Q287 Paul Flynn: You will be familiar with the characterisation of the civil servant, the overriding ethos of the unimportance of being right. Those who kowtow to Ministers and say, “Yes, sir, no, sir, three bags full, sir. Would you like to walk over me, Mr Minister?” are the ones whose careers flourish and the ones who speak truth to power are the ones whose careers do not flourish. Is that true?
Sir Robert Devereux: Sir, I am trying to recognise that—
Paul Flynn: If we look at what Sir Jeremy Heywood was reported to have said, in your favour, he is supposed to have informed the Prime Minister in 2013 that he was concerned about the concerted political briefing campaign against you and all the failures in the Government’s universal credit programme.
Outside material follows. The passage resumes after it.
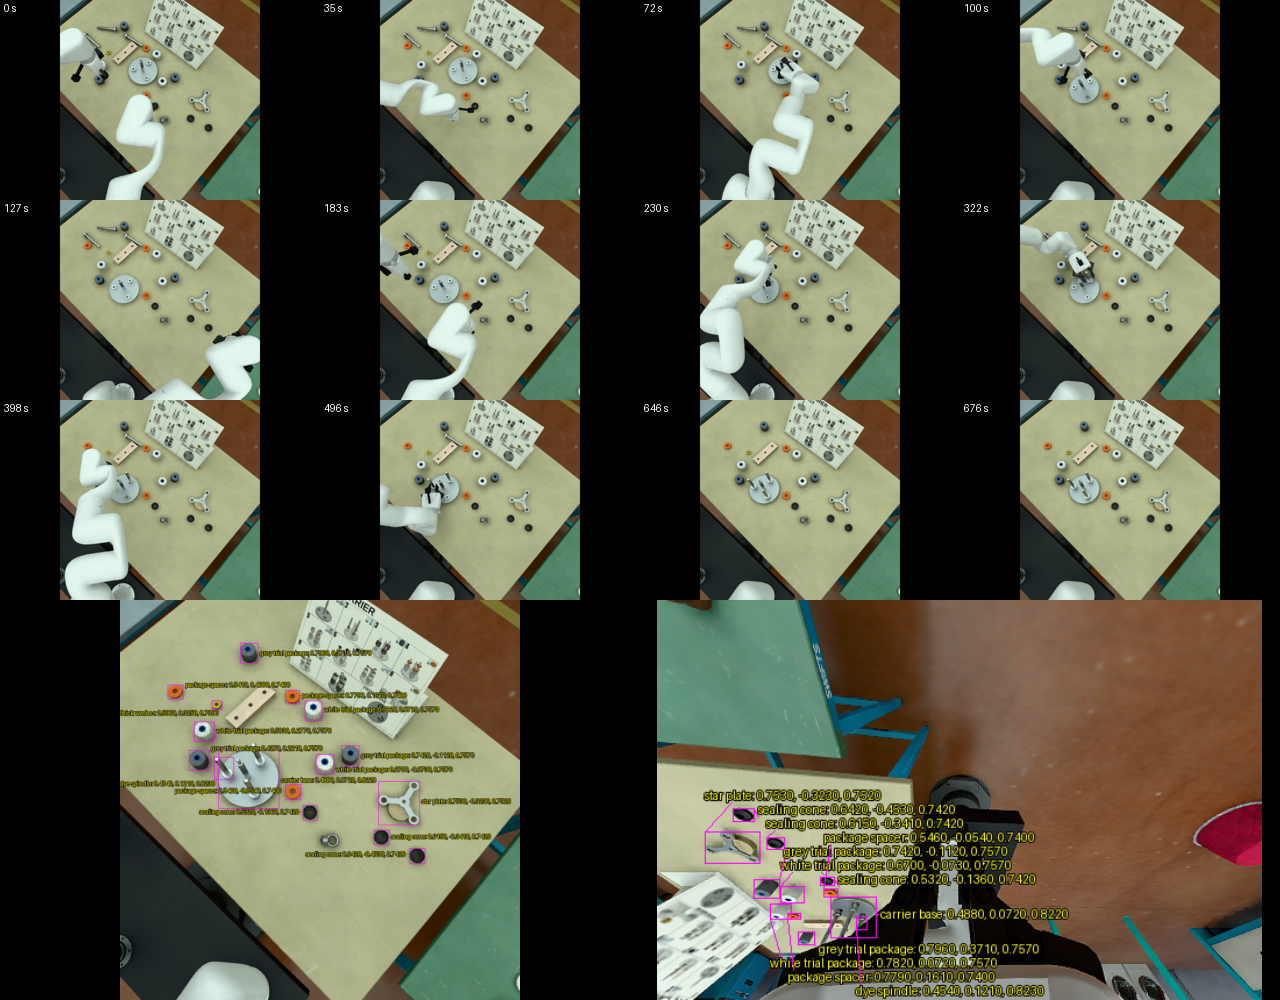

He is understood to have made clear that he did not believe Devereux should be singled out for blame for the project and that responsibility also lay with Iain Duncan Smith, the Work and Pensions Secretary. Is that true?
Sir Robert Devereux: It is true that he said those things, I guess.
Paul Flynn: Yes, Jeremy Heywood?
Sir Robert Devereux: You are quoting what he said. I don’t have the source but if that’s what he said—
Q288 Paul Flynn: We have Lord Maude coming to see us. We are very familiar with him as a witness over the years during his period of office. According to The Independent newspaper, Francis Maude and Iain Duncan Smith tried to undermine you with a media smear campaign. It was suggested that you were responsible for the various failures of the Department. Is this right, that they were trying avoid their responsibilities?
Sir Robert Devereux: The Chair can decide how you would like me to answer this. We have gone to some trouble to explain that the essence of a good Permanent Secretary is the quality of the relationship, which basically is in private, with Ministers.
Chair: Mr Flynn, you were out of the room for some of this discourse, which you will have missed.
Sir Robert Devereux: As a consequence, I think it probably is not highly appropriate for me to comment on what it is that may or may not have been going on. The reality is that you can read some things in the newspapers; you can also see that universal credit is now rolling out. You can see that the Secretary of State at the time, Iain Duncan Smith, repeatedly says, “I now do it on the basis of test and learn and do it gradually” and the thing is now in a position where it is being successful.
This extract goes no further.